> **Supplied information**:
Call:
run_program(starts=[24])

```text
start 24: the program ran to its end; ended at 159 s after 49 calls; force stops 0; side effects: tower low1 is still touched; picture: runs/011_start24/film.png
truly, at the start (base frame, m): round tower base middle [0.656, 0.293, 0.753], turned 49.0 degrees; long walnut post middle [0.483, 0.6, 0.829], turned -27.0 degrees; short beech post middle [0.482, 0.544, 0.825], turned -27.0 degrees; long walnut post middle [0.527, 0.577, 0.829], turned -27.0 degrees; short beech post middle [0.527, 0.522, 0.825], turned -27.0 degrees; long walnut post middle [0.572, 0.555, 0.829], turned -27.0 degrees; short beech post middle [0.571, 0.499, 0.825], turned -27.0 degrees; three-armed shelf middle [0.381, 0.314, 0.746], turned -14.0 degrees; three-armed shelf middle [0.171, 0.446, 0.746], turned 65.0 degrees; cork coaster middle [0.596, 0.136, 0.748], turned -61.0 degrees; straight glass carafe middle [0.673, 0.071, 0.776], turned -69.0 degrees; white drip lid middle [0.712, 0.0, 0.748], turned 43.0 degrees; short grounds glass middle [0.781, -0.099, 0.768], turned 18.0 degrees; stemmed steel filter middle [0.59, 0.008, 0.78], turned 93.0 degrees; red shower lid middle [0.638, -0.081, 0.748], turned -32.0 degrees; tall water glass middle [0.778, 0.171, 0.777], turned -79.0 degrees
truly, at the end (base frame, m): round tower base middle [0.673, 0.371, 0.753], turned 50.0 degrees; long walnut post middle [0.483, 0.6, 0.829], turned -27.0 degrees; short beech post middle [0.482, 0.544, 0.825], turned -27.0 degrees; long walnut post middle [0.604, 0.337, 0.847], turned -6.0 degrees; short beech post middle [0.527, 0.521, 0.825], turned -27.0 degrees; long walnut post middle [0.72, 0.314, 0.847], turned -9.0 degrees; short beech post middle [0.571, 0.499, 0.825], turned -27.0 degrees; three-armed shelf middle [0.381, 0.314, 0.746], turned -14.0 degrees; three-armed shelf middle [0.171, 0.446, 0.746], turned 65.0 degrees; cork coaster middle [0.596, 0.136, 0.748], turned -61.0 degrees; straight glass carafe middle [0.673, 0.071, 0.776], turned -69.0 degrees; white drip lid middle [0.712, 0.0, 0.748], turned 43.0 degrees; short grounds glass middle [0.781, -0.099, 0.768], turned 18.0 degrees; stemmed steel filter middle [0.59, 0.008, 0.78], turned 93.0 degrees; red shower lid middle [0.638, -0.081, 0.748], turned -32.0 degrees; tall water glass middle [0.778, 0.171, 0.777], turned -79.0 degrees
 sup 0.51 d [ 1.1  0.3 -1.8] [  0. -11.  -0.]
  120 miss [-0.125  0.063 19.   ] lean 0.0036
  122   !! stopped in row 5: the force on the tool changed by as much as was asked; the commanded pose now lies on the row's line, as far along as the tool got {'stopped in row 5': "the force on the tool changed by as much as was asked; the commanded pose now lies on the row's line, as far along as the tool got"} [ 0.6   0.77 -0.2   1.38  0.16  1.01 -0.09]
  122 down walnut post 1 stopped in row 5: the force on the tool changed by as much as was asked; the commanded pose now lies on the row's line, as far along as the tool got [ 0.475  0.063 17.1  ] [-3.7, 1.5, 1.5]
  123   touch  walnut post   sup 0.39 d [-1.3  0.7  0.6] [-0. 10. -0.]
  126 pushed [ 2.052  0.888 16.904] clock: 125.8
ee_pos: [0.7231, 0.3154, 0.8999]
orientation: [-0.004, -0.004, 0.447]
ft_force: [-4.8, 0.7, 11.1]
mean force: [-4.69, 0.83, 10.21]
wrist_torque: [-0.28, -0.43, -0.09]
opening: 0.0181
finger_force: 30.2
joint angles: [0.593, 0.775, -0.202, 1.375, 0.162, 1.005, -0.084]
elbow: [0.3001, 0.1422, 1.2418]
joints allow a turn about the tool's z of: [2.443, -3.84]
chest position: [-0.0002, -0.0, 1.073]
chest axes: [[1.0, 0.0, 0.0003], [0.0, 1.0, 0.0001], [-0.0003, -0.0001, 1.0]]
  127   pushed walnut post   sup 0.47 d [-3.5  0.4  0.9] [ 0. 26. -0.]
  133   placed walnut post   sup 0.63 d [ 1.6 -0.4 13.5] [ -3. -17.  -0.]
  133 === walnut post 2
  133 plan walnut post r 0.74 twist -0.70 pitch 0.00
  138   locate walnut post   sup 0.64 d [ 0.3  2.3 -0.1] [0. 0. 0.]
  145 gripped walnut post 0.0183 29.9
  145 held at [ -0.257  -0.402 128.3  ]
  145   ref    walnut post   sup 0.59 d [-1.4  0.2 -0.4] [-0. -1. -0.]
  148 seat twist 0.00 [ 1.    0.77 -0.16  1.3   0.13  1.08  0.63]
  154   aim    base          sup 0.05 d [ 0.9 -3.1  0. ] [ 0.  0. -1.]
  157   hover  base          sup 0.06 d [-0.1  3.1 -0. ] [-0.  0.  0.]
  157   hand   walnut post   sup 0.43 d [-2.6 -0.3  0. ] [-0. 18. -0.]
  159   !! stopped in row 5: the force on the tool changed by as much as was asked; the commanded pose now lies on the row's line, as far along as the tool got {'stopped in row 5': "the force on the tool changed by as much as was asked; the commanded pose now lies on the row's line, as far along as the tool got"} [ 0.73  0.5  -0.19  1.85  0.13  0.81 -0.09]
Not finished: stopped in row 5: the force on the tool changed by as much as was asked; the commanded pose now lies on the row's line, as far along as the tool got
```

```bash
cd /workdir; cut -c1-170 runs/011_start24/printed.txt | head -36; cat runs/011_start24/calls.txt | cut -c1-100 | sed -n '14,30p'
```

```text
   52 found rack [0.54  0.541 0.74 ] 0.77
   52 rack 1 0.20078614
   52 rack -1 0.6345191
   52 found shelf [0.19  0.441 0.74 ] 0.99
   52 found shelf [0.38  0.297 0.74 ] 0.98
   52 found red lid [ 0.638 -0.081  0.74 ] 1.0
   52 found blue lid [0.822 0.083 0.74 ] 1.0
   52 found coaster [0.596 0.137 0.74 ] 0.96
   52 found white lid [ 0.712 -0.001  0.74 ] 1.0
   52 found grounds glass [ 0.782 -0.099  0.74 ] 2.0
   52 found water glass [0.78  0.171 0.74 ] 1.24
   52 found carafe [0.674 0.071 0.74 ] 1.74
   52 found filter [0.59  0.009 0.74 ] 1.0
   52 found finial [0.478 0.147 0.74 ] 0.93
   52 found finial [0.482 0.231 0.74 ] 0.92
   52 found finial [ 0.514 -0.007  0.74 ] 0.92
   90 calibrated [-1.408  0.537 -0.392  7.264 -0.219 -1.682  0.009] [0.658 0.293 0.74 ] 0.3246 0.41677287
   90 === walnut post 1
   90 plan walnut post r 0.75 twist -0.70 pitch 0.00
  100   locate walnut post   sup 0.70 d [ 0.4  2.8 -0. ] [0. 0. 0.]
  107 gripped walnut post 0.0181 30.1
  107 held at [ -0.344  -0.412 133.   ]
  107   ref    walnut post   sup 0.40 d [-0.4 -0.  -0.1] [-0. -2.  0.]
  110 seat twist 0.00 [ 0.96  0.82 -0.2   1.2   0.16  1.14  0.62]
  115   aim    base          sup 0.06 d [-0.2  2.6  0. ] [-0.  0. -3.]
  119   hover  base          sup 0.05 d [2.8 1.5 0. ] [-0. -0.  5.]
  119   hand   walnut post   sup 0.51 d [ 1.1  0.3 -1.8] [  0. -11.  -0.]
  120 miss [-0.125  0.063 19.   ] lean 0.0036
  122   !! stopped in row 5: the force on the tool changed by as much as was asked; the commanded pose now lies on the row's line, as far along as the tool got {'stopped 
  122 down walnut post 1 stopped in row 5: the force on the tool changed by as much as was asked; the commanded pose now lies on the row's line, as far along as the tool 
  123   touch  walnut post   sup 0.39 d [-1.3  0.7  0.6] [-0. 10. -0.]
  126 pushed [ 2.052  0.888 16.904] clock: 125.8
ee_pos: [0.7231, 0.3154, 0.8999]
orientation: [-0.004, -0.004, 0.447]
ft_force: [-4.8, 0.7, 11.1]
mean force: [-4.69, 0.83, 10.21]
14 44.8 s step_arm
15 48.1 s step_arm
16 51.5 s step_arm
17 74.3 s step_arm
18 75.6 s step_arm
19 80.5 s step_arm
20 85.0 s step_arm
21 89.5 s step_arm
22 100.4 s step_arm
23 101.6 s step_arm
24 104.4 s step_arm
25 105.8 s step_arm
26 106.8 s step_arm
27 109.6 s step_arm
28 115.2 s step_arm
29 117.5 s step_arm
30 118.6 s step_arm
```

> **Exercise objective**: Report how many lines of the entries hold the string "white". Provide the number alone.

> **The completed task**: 3